US holds largest simulated cyber-attack exercise

Updated: 2008-03-14 09:58

WASHINGTON -- US officials said Thursday that "real and growing" threats to US computer and telecommunications networks were behind the holding of the largest-ever cyber-security exercises this week.

Computer security experts from five countries, more than 40 private sector companies, and numerous government and state agencies are spending a week fielding simulated "real-world," on-line attacks on the computer systems of government bodies, corporations, transportation and other key industries.

Robert Jamison, the Department of Homeland Security (DHS) Under Secretary for the National Protection and Programs Directorate, said the Cyber Storm II exercise sought to foster personal links between key officials in business and government.

Those people, he said, are not always willing to share information about security issues involving the networks they run.

"We're concerned that the threats are real and growing" as the Internet expands, Jamison said.

Cyber Storm II tested the warning systems in place for attacks and sought to identify gaps in the way information was shared and reactions coordinated across various sectors.

Several dozen experts crowded into a computer-filled room inside the US Secret Service Headquarters in Washington in sections marked off as chemicals, transportation, telecommunications, state and local governments, and other sectors, for the five-day exercise.

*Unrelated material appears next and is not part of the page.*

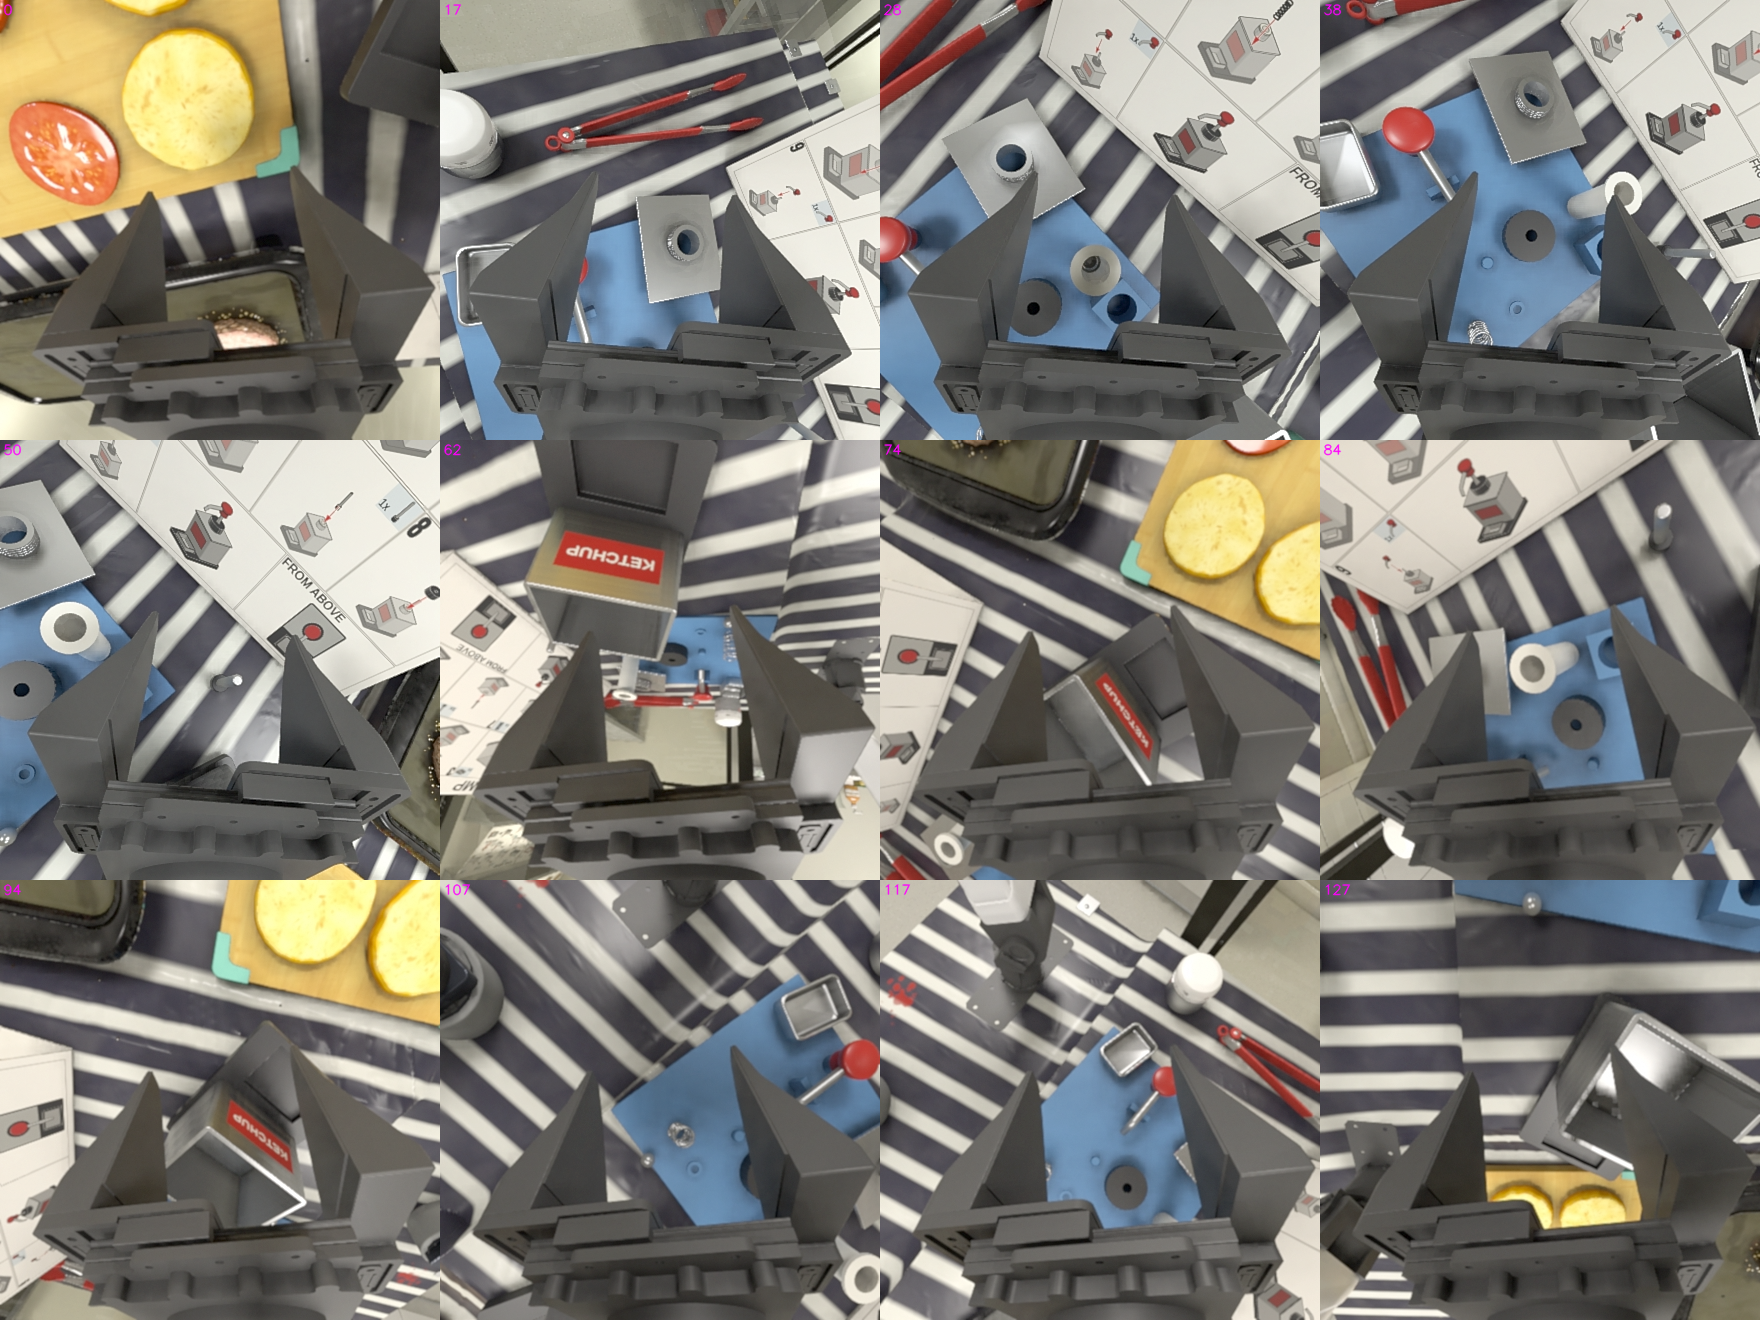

Thousands more were tied into the exercise elsewhere in the US, in Britain, Australia, Canada and New Zealand, and in major companies like Dow Chemical, Wachovia bank, ABB and Cisco.

They fielded some 1,800 "injects," various types of challenges, from hacker break-ins and extortion demands to DNS amplification attacks -- dangerous intensified versions of denial of service attacks that seek to overwhelm and shut down networks.

The exercise involved at least one massive, politically-motivated, coordinated cyber-attack knocking out enough computer and telecommunications networks to require an internationally coordinated response.

"We're trying to simulate sophisticated adversaries," Jamison said.

Some of the exercise involved testing the "Einstein program" -- the US government's top-secret automated process for monitoring security and detecting intrusions on all the government's network gateways.

Greg Garcia, DHS Assistant Secretary for Cyber Security and Communications, said Cyber Storm II aimed at overcoming complacency and piecing together a "digital jigsaw puzzle" of linkages in critical public and private sector systems and networks.

"People are starting to get it," he said about cooperating on security threats.

DHS officials declined to say what kinds of threats they found were most dangerous or what specific weaknesses were identified, citing security needs, but said a report on the exercise would be released later this year.